Упущенные всегда бывают дивно хороши и как-то даже подозрительно дешевы. Свободные до́роги, тесны и далеки — чуть ли не под Костромой. Но достаточно решиться на одну из них, как моментально она оказывается взятой и очень хорошей.
— Не умеешь ты искать, — укорял Танечку муж. — Искать надо на Rive gauche. Там центр и интеллигенция, и поэтому квартиры дешевле.[40]
Танечка вздыхает.
— Была одна на Rive gauche, только консьержка не позволяет ни детей, ни кошек, ни собак, ни рыб, ни птиц. И знакомых, говорит, тоже нельзя.
— Ну уж это дудки. Уж что-нибудь одно надо было отстоять — либо знакомых, либо кошку. Этак совсем одичаешь.
— Около Этуали была одна квартира. Но ее давно сдали, еще до войны. Хорошая, с ванной.
— Эх ты, ворона!
— Еще, говорят, хорошая квартира есть где-то на avenue Kléber. Только ее не сдают.
— Отчего не сдают?
— Не знаю, сами живут.
— Этак мы никогда ничего не найдем.
— Что же я могу сделать! Я стараюсь. Вот вчера мне дали адрес в конторе: на rue de Rome, пять комнат, с ванной, второй этаж, тысяча франков. А потом оказалось, что она не на rue de Rome, a в Passy, три комнаты, пятый этаж, восемьсот франков.
— Гм… Да ты, верно, не ту квартиру посмотрела?
— Может быть. Все это очень трудно.
— Нужно на Rive gauche. Кроме всего прочего, там сконцентрированы все кладбища.
— Да на что нам?
— Нет, не говори, все-таки это большое удобство. Представь себе, умрет кто-нибудь из нас здесь, около Opera, ведь отсюда до кладбища тащиться полтора часа, и неизвестно еще, какая при этом будет погода. Имей в виду, что чаще всего простуживаются именно на похоронах. Между прочим, пальто у меня скверное…
— Отчего мы такие несчастные! Устраиваются же люди.
— У Зябликовых квартира.
— Ну уж тоже! С умирающим. В верхнем этаже умирающий живет. Как у Зябликовых гости, так умирающий начинает кончаться и в потолок стучит, чтобы не мешали. Зябликовы всех гостей разгонят, а он к утру опять оживает.
— Ну, это пустяки, умрет же он когда-нибудь. Тут нужно только терпение.
— А вот у нас в Вятке квартиру с домовым сдавали.
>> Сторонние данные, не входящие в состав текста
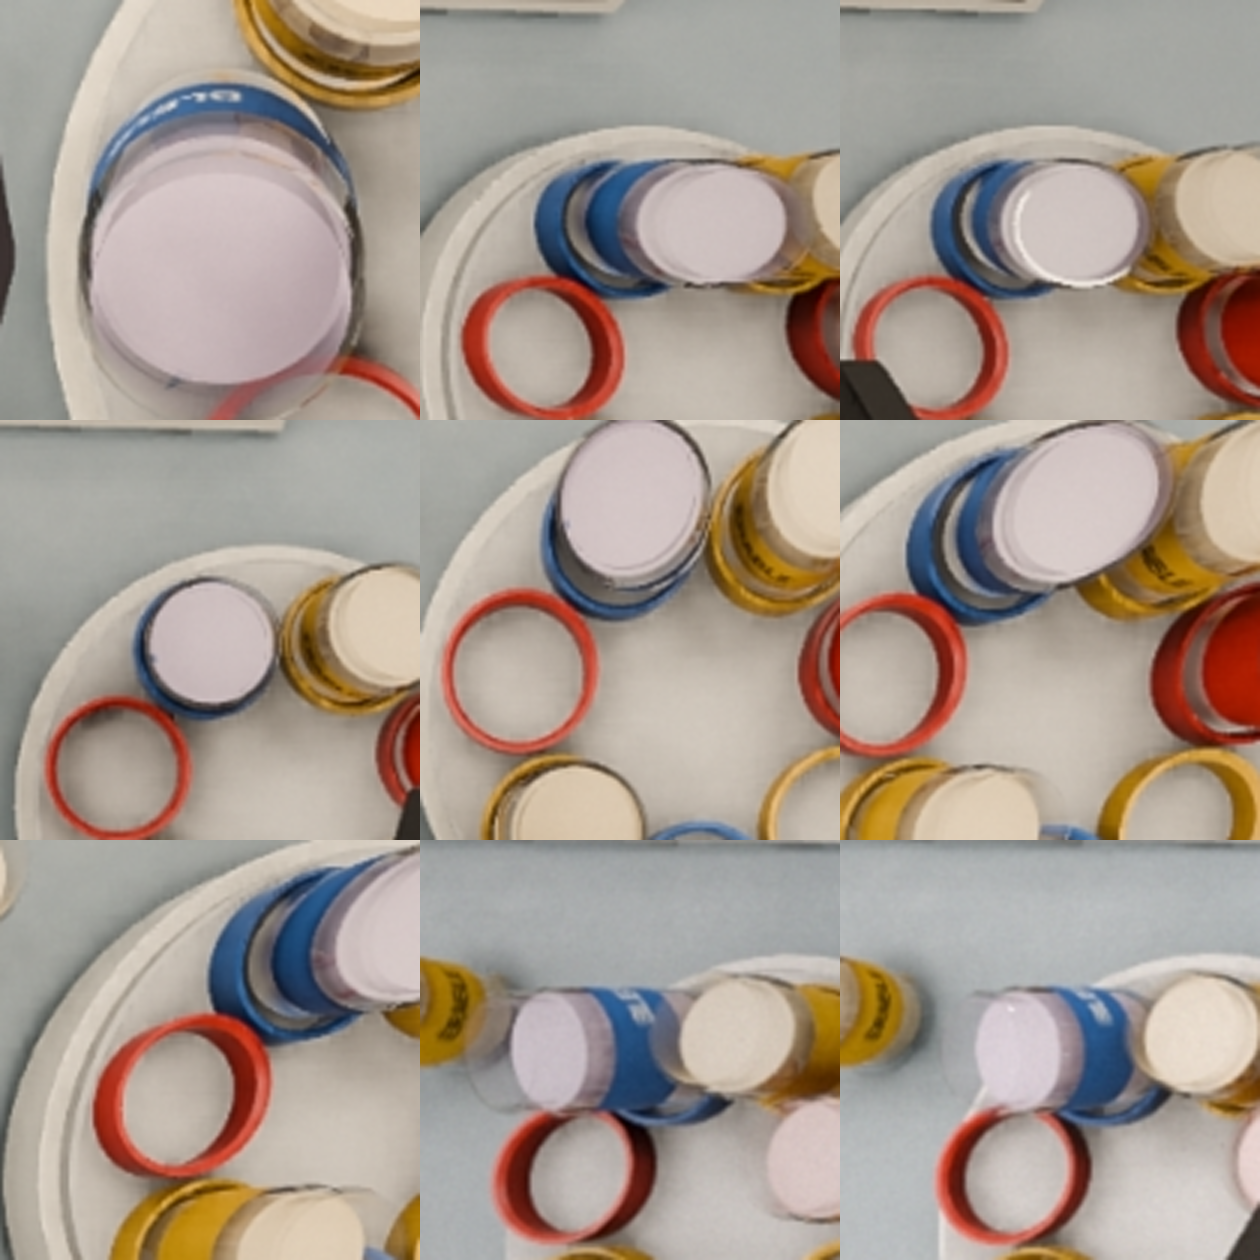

Чудесная, целый дом. И дешево. Домовой только вздыхал и никого не трогал. И то потом выяснилось, что это кучер.
— Почему же он вздыхал?
— От неизвестных причин. Вот бы сюда эту квартирку! Восемь комнат. Пять внизу и три наверху. Наверх можно было бы Зябликовых пустить.
— Ну уж, покорно благодарю! Сами будут всю ночь ногами топать, а чуть ты шевельнешься — сейчас претензии.
— Ну, тогда можно было бы Зябликовым две крайние отдать, а мы жили бы наверху, а внизу только парадные комнаты были бы.
— Ну тоже, по лестницам бегать, благодарю покорно. Особенно вечером со свечкой — еще пожару наделаешь.
— Зачем же со свечкой, когда электричество?
— Это в Вятке-то электричество!
— Да ведь дом-то, чудак ты этакий, в Париже будет, а не в Вятке!
— Сама говоришь — в Вятке, а теперь вдруг в Париже. Сначала думай, а потом говори.
— Чем же я виновата, что ты ничего не понимаешь! Дом, конечно, в Вятке, но жили бы мы в нем в Париже.
— Ничего не понимаю! Или ты идиотка, или я с ума сошел.
— Ничего не идиотка. Я просто рассуждаю, что если бы он был здесь, то как бы мы жили. Очень просто.
— Во всяком случае я с Зябликовыми не желаю.
— Какой у тебя скверный характер! Ну что тебе Зябликовы — помешают? Дадим им две комнаты около лестницы — там как раз кучер вздыхает. И потом — не можем мы одни занимать целый особняк! Сколько одно отопление стоило бы.
— Надо завести центральное отопление, тогда, если сильный мороз, хозяин за все отдувается.
— Так ведь хозяин-то ты, чудак!
— Это безразлично. Зябликовых не желаю. Завтра пойдем в контору?
— К чему? Если ты желаешь один занимать особняк в восемь комнат и сам его отапливать, так на тебя все равно никто не угодит.
— Не реви, сделай милость, без того тошно.
— Танечка, ты не спишь?
— М-м-м-м…
— Мне что-то не спится. Все разные мысли…
— Танечка, ты не спишь?
— Гм?
— По-моему, можно было бы в вятском доме сдать Зябликовым весь низ. Он, наверное, сырой. И если бы поставить дом около Этуали, мне бы на службу было удобно. Гм?
— Гм…
Лапушка
А. И. Куприну
— Ну вот, поели и шито-крыто, и концы в воду.
Лизавета Петровна вытерла тарелки и сунула их вместе со спиртовкой и остатками макарон в нижний ящик комода.
— Теперь пусть приходят комнату убирать. Ничего не увидят.